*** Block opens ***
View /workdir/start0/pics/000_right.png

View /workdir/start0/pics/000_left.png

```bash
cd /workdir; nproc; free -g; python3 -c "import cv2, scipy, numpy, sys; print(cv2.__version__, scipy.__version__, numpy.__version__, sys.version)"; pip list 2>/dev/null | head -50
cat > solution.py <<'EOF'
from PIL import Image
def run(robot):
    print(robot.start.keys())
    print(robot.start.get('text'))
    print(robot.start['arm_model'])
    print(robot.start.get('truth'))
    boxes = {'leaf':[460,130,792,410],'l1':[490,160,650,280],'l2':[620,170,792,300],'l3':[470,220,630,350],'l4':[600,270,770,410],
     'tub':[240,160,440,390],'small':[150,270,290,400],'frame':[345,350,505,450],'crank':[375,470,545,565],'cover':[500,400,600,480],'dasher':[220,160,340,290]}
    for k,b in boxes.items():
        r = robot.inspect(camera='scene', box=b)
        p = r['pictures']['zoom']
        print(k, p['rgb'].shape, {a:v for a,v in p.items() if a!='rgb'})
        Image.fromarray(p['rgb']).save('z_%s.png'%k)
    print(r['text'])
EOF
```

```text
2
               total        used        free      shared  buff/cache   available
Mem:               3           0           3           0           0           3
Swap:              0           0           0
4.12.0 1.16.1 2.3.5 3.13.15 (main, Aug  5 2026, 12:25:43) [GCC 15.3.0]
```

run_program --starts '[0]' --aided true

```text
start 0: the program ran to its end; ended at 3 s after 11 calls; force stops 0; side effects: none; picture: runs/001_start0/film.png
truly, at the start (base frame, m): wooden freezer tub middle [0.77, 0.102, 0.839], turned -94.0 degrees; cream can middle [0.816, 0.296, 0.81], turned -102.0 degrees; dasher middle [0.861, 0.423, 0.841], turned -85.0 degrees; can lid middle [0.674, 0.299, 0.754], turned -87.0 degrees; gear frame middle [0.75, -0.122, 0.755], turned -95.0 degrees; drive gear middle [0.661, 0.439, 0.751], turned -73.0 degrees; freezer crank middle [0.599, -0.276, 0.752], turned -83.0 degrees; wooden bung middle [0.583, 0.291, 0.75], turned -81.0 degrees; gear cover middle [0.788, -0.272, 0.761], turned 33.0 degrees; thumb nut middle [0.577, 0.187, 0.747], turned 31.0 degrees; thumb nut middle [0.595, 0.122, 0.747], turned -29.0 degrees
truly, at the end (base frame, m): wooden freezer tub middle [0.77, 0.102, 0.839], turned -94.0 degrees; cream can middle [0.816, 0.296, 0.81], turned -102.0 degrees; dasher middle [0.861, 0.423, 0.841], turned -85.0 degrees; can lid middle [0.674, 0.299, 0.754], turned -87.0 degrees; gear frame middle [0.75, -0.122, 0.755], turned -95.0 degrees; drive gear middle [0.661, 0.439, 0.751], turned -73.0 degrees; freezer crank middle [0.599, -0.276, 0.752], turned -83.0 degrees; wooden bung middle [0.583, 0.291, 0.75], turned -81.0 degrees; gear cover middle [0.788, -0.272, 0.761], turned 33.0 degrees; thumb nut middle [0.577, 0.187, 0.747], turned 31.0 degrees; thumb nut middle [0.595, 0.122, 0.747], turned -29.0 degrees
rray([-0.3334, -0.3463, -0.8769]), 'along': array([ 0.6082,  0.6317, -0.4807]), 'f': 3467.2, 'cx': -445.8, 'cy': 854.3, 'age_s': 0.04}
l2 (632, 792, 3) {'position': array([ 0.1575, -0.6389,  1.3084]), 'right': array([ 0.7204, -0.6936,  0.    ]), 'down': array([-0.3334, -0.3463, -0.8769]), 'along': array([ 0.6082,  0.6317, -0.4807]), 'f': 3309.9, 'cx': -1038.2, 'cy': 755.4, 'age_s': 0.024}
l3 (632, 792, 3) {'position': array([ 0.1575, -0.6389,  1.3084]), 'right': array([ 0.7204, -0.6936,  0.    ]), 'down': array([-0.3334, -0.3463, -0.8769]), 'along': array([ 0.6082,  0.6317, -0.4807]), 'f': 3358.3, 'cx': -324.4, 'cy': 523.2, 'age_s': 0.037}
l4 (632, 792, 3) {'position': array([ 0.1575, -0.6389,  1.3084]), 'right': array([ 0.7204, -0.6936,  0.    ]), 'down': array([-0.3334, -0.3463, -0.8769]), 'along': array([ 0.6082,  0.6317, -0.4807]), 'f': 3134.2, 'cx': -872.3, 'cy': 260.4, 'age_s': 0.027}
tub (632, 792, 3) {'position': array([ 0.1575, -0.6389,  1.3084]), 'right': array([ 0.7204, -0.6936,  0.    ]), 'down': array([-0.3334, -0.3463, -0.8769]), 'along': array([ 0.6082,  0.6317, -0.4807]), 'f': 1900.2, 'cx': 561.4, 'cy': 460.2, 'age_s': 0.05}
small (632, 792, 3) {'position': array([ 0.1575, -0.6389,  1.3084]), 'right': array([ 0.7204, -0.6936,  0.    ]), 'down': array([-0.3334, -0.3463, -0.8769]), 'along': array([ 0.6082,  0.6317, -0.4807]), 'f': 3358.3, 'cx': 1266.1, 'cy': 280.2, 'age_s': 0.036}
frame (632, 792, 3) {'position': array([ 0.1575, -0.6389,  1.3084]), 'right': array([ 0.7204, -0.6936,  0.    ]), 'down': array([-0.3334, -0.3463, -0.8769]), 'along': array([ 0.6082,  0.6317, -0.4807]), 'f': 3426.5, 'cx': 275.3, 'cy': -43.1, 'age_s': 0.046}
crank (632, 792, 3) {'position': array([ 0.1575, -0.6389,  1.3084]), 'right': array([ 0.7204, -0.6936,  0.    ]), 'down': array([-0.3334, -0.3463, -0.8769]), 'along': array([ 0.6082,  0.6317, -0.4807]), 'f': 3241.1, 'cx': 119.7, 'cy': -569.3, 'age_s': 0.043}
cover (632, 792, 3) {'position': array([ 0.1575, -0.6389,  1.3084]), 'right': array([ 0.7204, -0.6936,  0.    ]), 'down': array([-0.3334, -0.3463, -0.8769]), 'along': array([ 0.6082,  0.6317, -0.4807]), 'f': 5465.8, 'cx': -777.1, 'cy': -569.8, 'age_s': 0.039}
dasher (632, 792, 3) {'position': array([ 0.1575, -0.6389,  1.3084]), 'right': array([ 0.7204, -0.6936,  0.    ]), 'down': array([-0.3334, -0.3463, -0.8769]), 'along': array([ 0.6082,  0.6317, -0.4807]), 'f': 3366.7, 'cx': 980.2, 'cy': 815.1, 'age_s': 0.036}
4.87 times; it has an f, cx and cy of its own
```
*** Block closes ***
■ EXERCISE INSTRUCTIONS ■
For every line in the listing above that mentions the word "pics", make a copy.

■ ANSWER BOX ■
View /workdir/start0/pics/000_right.png
View /workdir/start0/pics/000_left.png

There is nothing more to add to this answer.